Better experience in portrait mode.
Iklan - Geser ke atas untuk melanjutkan

Hari Ketiga Kerja di Rumah, Jalan Tol Jakarta Tampak Lengang

Hari Ketiga Kerja di Rumah, Jalan Tol Jakarta Tampak Lengang Tol Cijago Seksi 2 Beroperasi Fungsional. ©2019 Liputan6.com/Helmi Fithriansyah

Merdeka.com - Hari ketiga, Rabu (18/3), setelah imbauan untuk bekerja dan belajar dari rumah oleh Presiden Joko Widodo, jalanan Jakarta tampak mulai lengang. Khususnya, di sejumlah ruas jalan bebas hambatan tol yang mengarah ke Jakarta.

PT Jasa Marga, melalui akun Twitternya, melaporkan, hingga Pukul 08.30 WIB, lalu lintas di Tol Jagorawi lancar jaya. Baik dari arah Ciawi menuju Jakarta, maupun arah sebaliknya tampak tak ada hambatan.

Tol Jakarta Cikampek pun tampak demikian. Lalu lintas dari Cikampek-Dawuan-Cikarang-Cikunir-Cawang lancar. Tampak padat hanya di jalur Bekasi Timur-Cibitung, hal itu karena kepadatan volume kendaraan.

Tol dalam kota juga tampak tidak macet, Cawang-Tomang-Pluit Cengkareng lancar. Begitu juga arah sebaliknya lancar.

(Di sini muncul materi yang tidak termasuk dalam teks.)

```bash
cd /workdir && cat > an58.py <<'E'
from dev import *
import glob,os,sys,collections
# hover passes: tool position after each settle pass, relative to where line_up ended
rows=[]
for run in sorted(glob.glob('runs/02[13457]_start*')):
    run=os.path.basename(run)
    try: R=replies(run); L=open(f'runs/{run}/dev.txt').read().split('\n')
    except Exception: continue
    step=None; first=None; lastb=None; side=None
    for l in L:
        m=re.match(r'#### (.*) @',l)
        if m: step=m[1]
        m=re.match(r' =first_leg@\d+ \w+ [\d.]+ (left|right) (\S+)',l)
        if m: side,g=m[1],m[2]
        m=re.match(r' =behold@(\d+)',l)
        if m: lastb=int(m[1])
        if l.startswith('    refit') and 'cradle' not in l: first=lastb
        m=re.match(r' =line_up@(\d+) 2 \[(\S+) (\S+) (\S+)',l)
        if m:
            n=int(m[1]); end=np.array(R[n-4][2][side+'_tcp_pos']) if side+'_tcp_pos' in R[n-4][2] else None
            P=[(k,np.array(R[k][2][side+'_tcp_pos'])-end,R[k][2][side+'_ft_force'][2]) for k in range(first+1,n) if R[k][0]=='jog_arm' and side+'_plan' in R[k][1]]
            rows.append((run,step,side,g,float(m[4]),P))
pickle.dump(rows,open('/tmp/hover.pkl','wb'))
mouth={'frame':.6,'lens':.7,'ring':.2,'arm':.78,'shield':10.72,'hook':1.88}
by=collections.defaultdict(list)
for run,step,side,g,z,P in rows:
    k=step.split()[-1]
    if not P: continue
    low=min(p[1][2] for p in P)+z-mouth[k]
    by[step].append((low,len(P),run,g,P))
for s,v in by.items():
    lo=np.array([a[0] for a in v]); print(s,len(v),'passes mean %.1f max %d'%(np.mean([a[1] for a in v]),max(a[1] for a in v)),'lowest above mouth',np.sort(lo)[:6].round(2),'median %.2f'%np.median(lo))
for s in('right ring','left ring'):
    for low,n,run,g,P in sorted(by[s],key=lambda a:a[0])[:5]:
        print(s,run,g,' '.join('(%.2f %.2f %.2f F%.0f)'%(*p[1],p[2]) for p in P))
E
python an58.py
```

Tol Janger, Tomang-Karang Tengah-Tangerang-Bitung terpantau lancar. Terjadi kepadatan di ruas tol menuju Meruya-Kedoya, hal ini karena meningkatnya volume kendaraan.

Kerja dan Belajar di Rumah

Sebelumnya, Presiden Joko Widodo meminta agar masyarakat Indonesia bekerja, belajar dan beribadah di rumah karena masifnya penyebaran penyakit saluran pernapasan yang disebabkan virus corona jenis baru (Covid-19).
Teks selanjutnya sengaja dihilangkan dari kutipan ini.